My Dad stepped over and held his hand down to me. I took it. He pulled me to my feet and into a giant hug. "Joey ... I love you so much, and I want the best for you. Always. I know I'm not the best provider, but you are loved. Dearly. Every moment of every day."

"I know, Dad. And don't say you're a bad provider. Not at all. You give me everything I need and most of what I want. I love you."

Scott was sobbing. My eyes were watering, but I was pretty calm in my Dad's arms. We had a four-way hug going, but there were five of us. I looked over to Scott's Dad, and he looked pretty grim.

I pulled my Dad towards him, and we each took one of his hands. He looked at us. "I blew it, huh?"

"How can you think you blew it?," I asked. "SCOTT!"

He looked at me, then at his Dad. I could tell he was thinking about what he'd said and not feeling too good about it. He started to move towards us, then tripped on the microphone wire and busted through my Dad's and his Dad's hands and landed with his face in his father's lap.

It was a rather stunning position. Dave said "Don't worry, Dad. I can see it now. Scotty still loves ya," then started to snicker.

One by one, we looked at the situation and began to laugh, including Scott's Dad.

When Scott figured out what had happened and what we were laughing about, he looked up with the reddest face I've ever seen on a human being, before or since.

"You're all MORONS!"

By now none of the rest of us could catch a breath, and were all wheezing in absolute hysterics. Scott had a very red, very stubborn look on his face, but I guess our laughter and the nonsense of the situation won out. He started to giggle, then laugh. Then he lost his breath, too and just sat on his Dad's lap, leaning on his chest and giggling his brains out.

When it finally petered out, there were five very red-faced, tear stained guys sitting and standing there.

Scott's Dad said "Scott. You're right. Enough of this family secret. Just let me figure something out. I mean, we don't need to make an announcement or anything. Just that when the time seems right, we won't try to hold it in so much. How's that?"

"Great, Dad. What's part two?"

"Part two?"

"Part two. You said there were two things we had to talk about. Now you know how I feel about Joey, there's something else I thought you wanted to say."

I hadn't yet said or been asked anything about Part 1, so I held up my hand.

"Joey?"

"Scott got to say stuff and I want to, too. I mean, do you really think anybody will ever remember just one of us? Just Scott? Or just Joey? It's always Scott and Joey. Isn't it? It's like we're a pair. I only really met Scott because he wanted a friend and I did too.
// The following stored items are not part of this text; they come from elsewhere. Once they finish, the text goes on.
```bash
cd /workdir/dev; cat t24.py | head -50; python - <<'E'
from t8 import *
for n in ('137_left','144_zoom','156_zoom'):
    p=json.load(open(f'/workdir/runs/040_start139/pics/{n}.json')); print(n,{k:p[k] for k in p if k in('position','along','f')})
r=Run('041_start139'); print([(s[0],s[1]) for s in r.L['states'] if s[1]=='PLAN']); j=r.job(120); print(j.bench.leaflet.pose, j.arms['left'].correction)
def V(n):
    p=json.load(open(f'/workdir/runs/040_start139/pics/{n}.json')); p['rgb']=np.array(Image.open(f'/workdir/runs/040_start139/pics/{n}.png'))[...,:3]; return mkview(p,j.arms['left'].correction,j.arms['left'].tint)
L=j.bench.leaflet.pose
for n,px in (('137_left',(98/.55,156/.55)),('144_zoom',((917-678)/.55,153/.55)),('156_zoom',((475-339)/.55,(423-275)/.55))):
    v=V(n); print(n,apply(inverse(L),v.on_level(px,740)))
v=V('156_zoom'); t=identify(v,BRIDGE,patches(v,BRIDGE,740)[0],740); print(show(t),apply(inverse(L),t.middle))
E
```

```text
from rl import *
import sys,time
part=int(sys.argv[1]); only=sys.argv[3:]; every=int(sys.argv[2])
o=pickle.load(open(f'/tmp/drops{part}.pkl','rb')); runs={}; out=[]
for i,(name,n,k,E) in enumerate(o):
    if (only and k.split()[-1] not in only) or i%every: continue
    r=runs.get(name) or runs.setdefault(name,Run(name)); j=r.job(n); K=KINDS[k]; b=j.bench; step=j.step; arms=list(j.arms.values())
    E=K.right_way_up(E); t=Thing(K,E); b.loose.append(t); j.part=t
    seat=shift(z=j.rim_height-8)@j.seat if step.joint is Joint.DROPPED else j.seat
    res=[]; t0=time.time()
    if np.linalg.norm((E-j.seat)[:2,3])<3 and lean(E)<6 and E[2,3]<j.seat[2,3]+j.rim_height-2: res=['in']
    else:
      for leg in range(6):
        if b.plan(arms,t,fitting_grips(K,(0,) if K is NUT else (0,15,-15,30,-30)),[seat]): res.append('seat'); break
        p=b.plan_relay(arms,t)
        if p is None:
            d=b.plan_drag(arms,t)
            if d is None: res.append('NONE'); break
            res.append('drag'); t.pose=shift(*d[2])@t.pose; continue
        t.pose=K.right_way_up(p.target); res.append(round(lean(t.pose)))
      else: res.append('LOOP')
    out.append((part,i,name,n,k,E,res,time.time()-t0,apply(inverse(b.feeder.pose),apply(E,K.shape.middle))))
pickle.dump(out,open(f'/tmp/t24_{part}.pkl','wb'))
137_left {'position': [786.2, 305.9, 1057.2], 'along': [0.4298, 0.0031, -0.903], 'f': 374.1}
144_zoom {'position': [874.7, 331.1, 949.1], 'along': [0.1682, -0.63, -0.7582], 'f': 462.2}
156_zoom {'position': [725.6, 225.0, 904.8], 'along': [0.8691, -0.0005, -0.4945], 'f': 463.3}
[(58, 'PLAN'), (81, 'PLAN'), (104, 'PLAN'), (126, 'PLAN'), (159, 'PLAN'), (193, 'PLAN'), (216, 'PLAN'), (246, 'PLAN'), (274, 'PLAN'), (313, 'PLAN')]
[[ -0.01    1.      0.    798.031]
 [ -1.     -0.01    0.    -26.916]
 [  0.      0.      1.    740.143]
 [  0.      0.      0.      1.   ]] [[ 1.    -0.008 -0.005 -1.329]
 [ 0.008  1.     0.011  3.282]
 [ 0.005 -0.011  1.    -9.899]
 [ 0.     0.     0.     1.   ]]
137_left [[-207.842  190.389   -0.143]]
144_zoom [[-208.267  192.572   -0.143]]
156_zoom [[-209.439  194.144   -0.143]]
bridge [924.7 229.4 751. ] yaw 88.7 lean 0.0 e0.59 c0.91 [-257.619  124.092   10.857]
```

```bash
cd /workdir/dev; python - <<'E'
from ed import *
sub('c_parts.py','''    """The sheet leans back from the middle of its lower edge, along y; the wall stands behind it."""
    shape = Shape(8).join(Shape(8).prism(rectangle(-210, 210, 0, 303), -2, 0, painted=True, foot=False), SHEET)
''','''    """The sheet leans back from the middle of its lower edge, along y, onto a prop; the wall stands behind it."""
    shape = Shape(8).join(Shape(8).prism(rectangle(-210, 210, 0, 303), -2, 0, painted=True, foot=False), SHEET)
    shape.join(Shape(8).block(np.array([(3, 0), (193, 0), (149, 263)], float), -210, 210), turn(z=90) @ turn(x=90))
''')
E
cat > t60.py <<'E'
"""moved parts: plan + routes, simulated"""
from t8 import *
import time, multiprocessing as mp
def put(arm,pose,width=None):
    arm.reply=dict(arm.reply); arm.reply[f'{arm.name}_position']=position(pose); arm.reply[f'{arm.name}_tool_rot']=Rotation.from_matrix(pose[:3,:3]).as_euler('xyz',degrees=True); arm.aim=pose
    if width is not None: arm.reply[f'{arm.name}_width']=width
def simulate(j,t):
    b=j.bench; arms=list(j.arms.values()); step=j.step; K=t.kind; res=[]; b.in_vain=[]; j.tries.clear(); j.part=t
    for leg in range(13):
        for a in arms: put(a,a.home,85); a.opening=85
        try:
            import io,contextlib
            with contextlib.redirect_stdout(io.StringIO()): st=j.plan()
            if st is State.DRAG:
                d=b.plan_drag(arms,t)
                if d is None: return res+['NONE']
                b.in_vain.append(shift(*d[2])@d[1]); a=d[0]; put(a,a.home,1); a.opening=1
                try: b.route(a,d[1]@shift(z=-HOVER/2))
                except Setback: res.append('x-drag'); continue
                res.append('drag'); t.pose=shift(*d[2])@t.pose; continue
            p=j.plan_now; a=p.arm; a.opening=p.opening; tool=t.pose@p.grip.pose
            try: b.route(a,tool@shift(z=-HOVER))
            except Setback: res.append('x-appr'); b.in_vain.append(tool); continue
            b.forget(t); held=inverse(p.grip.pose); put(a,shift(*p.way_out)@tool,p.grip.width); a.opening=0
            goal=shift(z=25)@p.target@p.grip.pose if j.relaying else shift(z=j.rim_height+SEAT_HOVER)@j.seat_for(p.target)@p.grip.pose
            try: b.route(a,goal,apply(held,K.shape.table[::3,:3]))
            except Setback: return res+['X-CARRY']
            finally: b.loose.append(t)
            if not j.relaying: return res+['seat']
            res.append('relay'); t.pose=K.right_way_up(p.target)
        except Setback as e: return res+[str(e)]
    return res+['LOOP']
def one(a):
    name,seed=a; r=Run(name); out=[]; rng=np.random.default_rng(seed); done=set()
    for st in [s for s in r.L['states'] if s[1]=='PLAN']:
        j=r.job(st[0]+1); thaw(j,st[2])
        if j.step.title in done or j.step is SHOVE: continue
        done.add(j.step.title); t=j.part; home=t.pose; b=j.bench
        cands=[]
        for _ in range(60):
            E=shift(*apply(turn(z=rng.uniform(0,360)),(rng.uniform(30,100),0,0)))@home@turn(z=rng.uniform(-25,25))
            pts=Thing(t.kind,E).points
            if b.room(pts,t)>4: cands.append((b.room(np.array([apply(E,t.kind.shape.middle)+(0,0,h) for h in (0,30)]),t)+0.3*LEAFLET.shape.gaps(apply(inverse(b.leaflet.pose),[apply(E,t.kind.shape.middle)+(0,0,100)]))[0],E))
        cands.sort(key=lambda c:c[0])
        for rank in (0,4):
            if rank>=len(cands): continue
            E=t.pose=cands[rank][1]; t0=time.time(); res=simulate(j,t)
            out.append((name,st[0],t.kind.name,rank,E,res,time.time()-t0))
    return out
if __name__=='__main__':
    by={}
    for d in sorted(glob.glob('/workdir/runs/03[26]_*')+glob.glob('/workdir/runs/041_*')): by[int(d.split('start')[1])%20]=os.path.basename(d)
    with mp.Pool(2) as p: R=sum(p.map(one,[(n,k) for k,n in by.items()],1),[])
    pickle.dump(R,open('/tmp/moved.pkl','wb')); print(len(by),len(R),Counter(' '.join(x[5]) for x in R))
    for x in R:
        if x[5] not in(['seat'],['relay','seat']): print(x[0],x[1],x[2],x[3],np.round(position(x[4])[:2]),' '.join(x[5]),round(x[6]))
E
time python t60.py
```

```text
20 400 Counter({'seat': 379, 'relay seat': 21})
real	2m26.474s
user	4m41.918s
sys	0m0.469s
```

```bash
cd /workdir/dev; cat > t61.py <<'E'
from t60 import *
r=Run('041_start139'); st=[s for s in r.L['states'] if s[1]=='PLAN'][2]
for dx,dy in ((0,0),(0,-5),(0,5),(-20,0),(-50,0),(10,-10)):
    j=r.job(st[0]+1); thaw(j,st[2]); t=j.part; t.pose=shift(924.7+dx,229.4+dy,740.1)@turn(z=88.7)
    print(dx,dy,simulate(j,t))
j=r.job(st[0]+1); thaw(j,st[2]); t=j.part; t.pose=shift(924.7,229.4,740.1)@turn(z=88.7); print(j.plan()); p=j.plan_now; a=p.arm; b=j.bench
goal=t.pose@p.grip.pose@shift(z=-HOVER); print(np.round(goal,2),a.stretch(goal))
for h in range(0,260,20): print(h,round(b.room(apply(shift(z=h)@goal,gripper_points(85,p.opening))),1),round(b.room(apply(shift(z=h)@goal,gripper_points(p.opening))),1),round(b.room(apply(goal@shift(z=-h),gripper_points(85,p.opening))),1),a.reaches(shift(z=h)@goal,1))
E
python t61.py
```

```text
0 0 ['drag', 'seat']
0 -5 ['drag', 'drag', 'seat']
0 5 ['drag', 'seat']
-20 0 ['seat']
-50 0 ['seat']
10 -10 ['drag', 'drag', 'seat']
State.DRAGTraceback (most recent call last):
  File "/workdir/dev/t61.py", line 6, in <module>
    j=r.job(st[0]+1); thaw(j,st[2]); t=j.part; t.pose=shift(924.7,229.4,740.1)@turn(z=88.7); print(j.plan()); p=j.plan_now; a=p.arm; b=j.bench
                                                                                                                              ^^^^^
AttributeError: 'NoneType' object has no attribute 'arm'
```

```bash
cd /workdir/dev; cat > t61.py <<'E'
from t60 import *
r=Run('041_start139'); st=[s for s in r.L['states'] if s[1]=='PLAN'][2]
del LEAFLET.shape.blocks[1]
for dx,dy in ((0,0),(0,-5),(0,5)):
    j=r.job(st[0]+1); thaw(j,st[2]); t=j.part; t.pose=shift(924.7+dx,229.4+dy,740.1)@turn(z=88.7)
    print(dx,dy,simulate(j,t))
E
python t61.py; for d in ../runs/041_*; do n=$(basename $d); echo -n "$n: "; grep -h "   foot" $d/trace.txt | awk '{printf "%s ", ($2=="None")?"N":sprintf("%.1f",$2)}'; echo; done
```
I know we're both shy, but that never mattered. It still doesn't. I don't think Scott's too shy now after what he said, and I still am, but I want to say something.

"People need friends. Not a lot, but some. And everybody needs a best friend. Scott's my best friend. I love him. Not like I love music or my family. It's different. We feel connected. We feel ... each other. When he just got embarrassed, I was embarrassed for him, and I wouldn't of laughed if I didn't just know that he'd join in. When he sings, it's like I give him his voice. When I play, it's like he shows me the notes. When we hold hands it's the way it should be. When we play for a cow audience it's all we need. The cows prob'ly don't care, but we do. We do it for each other. It's us. I don't know how to say it, really. But if anybody has a problem with him kissing me, it's their own problem. Not ours. We might be the smallest kids in our class, but like Scott says, we'll grow. Together. Tell Mom to buy more Wheaties!"

Silence.

Scott laughed, "WHEATIES? Haha ... Haha. Good one, Joey."

Dave looked at us. "Wooo! So much for my bashful little brothers. I'm hungry. What is Part two?"